Yesterday, one loud cardinal call at 5:17 a.m, then silence. Light rain and mild, then harder rain, cool in the 70s, throughout the day. The pond and the birdbath have filled, at least two inches of precipitation. The bamboo is bent over from all the water. The artichokes are sagging. The day lilies are bedraggled.
Between the time I filled the bird feeders after sunrise and the time I took the garbage out in back an hour later, something killed a bird under the tallest feeder. Feathers were scattered all around, small as well as long feathers, some with white tips, maybe from a young jay.
Was the hunter a cat or the neighborhood hawk? The violence of the scene suggested the latter. Then when I came out again around noon, all the feathers were gone, the ground completely clean. Squirrels or birds gathering material for nests? Birds burying their dead?

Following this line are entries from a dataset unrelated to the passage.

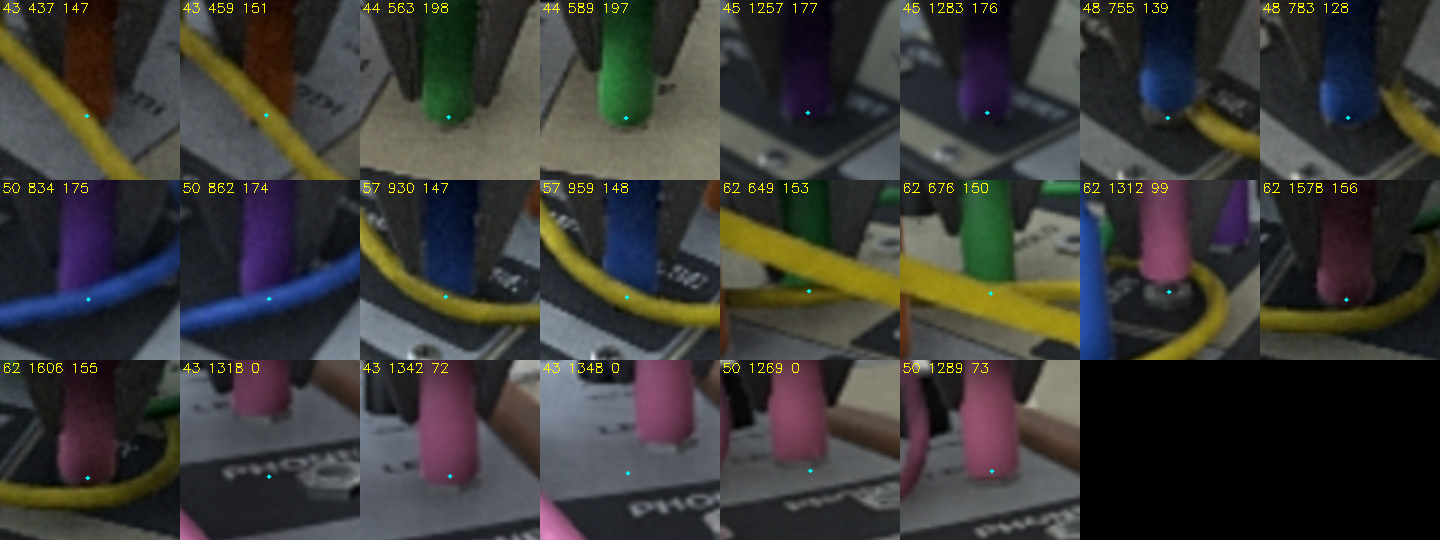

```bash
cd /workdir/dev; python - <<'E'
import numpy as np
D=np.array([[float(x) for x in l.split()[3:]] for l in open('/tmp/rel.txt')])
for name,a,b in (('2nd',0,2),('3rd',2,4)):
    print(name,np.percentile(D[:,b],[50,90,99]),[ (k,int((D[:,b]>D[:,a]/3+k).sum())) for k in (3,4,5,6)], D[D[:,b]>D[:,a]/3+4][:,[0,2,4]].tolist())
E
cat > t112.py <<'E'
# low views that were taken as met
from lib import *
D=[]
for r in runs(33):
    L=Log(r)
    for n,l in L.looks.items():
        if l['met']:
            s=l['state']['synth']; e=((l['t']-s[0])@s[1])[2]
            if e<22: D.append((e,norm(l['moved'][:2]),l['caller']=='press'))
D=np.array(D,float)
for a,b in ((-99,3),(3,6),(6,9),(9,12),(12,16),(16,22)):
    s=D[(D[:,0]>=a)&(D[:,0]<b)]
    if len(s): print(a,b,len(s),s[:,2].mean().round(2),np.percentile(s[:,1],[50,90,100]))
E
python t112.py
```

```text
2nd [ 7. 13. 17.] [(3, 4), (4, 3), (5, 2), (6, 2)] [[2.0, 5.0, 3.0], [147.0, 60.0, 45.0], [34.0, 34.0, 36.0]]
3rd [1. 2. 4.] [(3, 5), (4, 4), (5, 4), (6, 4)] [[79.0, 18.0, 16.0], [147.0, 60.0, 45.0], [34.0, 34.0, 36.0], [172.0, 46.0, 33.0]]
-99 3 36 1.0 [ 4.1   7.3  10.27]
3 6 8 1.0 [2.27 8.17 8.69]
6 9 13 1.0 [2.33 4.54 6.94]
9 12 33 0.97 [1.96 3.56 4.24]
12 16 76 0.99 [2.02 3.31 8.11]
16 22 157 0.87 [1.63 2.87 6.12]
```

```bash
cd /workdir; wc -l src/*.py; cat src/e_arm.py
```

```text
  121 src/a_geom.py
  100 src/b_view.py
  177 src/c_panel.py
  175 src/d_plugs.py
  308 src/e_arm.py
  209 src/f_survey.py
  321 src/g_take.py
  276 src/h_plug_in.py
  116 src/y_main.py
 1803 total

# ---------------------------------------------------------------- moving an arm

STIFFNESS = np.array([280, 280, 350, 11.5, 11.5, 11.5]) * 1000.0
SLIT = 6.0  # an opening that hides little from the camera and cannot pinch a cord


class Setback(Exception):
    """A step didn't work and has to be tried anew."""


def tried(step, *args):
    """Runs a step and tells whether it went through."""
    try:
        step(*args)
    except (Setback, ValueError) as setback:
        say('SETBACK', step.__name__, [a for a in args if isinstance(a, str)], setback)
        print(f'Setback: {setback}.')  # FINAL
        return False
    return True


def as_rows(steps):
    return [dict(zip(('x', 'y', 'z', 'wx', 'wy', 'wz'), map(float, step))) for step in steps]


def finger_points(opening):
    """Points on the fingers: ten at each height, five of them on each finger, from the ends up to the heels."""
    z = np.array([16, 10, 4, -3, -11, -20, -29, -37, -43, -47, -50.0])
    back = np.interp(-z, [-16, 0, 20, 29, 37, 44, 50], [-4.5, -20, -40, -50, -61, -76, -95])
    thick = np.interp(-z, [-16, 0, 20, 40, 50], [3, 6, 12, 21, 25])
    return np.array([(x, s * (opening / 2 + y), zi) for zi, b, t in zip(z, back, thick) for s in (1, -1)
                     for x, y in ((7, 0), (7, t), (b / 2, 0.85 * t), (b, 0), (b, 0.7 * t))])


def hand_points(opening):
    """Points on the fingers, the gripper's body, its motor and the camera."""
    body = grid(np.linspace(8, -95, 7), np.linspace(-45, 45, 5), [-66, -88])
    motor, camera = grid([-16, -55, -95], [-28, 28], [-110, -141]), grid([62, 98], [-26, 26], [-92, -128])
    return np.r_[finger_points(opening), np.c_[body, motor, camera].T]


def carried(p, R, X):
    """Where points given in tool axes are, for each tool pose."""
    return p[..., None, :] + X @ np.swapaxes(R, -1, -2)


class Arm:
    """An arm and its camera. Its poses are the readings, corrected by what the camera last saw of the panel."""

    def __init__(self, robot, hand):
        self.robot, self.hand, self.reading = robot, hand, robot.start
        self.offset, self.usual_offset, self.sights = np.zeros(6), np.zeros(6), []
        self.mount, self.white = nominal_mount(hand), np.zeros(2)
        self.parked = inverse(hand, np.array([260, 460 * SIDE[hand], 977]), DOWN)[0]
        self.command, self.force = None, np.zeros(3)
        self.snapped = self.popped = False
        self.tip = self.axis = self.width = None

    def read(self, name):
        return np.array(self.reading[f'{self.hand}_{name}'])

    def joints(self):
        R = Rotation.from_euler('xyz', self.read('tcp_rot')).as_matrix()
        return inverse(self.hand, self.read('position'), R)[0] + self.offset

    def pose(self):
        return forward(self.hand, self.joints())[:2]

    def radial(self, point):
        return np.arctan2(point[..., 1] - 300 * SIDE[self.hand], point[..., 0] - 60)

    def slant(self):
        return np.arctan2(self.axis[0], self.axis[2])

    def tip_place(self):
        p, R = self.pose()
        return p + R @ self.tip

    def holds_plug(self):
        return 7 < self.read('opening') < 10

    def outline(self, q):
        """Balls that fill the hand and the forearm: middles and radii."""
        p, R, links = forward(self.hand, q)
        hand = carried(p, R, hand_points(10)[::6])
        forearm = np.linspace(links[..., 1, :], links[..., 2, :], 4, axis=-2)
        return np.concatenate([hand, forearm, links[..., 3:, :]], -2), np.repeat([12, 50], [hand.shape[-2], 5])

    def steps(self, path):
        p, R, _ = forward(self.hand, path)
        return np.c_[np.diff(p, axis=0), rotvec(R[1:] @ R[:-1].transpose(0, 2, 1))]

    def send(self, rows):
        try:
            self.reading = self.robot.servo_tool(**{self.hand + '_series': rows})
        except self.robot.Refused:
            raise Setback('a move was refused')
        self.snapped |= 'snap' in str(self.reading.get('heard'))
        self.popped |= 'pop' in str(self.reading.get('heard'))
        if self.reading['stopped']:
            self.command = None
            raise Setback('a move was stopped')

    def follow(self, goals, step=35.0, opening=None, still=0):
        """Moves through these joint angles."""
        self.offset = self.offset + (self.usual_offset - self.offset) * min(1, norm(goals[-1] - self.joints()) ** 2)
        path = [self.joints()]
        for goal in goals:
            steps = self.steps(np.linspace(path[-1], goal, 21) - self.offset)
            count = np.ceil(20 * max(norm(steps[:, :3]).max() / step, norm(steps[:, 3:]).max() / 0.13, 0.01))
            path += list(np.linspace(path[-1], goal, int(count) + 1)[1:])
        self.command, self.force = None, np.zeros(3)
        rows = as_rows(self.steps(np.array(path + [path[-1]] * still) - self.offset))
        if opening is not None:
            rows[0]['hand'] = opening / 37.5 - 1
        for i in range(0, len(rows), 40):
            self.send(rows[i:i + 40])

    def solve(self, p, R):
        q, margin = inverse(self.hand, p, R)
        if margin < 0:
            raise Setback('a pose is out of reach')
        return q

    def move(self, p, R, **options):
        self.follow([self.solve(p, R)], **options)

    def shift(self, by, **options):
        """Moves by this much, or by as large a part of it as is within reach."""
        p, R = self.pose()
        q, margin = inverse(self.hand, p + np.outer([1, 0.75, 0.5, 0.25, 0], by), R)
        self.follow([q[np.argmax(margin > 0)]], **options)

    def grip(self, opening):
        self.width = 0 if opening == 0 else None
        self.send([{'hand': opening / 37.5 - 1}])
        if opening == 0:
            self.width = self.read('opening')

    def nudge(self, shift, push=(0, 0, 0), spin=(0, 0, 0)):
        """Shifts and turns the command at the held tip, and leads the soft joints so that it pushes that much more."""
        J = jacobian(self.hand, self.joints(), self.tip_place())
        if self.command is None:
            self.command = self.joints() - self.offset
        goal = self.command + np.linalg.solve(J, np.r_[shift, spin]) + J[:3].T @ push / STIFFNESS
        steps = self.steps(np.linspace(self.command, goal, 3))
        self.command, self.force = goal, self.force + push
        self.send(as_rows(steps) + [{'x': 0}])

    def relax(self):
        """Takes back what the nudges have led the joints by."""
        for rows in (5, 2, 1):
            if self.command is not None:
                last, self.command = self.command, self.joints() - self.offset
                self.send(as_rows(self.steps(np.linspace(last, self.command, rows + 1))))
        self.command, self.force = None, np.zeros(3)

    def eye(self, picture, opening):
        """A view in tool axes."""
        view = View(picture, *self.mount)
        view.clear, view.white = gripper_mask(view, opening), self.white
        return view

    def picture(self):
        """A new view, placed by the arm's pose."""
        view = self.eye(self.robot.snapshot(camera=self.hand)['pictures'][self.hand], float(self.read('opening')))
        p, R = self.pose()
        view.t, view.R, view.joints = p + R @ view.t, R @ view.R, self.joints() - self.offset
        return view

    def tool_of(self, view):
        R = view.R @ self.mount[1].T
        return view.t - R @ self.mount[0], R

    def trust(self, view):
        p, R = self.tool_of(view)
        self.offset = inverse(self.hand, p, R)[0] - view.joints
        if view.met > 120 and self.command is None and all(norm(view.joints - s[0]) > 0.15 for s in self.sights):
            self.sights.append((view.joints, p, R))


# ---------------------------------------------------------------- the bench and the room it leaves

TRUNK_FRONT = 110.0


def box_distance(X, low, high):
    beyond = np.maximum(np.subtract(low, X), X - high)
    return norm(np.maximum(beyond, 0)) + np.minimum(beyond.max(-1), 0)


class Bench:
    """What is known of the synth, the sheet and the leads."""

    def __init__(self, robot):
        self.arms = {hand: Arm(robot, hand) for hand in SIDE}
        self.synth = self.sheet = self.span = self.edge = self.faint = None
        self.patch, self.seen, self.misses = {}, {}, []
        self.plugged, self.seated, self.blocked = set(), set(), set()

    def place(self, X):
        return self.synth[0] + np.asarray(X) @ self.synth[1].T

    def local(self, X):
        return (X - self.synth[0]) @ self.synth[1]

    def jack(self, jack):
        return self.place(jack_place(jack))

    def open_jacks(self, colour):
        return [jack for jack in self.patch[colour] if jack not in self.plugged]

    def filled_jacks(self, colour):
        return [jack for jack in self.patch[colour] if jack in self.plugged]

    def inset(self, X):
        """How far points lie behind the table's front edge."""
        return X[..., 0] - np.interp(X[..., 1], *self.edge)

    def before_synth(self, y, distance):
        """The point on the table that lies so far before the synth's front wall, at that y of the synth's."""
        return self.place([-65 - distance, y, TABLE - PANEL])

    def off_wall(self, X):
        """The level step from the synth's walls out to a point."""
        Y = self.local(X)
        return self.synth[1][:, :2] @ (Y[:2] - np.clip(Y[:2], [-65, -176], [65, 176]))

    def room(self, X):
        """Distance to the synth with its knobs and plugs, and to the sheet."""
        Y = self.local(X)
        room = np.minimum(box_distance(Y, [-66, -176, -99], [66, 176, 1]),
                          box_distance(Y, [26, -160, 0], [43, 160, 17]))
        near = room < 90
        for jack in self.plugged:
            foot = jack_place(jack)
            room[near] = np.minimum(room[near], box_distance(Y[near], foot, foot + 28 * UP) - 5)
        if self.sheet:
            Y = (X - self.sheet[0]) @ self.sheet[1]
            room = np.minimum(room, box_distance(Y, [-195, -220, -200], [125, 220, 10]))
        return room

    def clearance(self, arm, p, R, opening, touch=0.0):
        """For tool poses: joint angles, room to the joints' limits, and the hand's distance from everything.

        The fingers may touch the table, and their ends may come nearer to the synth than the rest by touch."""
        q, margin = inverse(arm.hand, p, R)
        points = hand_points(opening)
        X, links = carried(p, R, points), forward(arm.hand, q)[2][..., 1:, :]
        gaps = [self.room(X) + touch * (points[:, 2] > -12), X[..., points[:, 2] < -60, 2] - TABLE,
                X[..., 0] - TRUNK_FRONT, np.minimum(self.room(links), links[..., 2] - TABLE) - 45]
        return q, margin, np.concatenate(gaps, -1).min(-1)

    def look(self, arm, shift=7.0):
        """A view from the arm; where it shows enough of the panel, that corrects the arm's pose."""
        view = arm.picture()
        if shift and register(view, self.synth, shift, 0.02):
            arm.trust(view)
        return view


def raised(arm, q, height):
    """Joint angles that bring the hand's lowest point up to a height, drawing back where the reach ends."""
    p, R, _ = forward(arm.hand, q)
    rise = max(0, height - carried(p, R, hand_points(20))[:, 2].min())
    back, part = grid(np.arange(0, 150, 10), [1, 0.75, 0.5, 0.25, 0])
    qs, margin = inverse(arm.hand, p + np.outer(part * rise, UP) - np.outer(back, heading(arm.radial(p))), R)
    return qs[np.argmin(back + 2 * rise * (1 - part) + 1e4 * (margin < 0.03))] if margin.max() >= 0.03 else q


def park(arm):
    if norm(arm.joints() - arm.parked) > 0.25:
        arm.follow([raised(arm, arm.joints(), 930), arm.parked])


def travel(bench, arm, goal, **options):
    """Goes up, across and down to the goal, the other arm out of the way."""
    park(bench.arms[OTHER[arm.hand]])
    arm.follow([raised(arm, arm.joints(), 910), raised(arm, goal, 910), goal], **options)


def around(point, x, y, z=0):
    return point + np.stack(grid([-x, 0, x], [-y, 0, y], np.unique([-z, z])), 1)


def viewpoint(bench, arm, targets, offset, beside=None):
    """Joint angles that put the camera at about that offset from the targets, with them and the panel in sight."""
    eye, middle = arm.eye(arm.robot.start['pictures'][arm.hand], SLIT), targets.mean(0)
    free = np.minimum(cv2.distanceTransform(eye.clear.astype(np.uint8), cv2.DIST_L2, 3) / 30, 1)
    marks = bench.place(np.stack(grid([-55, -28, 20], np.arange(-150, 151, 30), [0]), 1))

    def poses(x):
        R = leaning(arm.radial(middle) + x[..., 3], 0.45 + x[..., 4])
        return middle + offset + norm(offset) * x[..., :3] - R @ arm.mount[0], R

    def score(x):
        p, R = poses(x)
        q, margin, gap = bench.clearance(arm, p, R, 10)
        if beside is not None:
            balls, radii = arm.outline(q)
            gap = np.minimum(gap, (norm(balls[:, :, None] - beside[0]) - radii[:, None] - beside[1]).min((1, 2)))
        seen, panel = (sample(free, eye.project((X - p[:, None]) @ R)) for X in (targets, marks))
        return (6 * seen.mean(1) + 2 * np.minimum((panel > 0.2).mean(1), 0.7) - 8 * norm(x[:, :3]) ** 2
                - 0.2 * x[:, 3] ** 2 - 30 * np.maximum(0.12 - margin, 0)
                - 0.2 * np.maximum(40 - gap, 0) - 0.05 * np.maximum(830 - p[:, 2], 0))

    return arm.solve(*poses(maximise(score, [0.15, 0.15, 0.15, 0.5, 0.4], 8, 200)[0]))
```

Gossamer webs in the grass this morning, heavy, autumnal fog and dew. I saw cricket hunters, great black wasps with long, thing abdomens, and so I know crickets have emerged and are growing in the garden. They should be singing as July comes to an end, everything connected.
In the alley, the first tall coneflowers have opened for August, the winterberries and privet berries are becoming prominent. A shower of black walnut leaves came down from Mateo’s tree as I walked along beside the chicory. I noticed the first pokeweed berries turning purple.
This evening, I talked to my sister Maggie in Madison, Wisconsin. I told her about the feathers, and she said she had seen something strange, too: dozens of small toads, maybe half an inch long, crossing the road when she took her afternoon walk. The zen of unconnected events, I told her.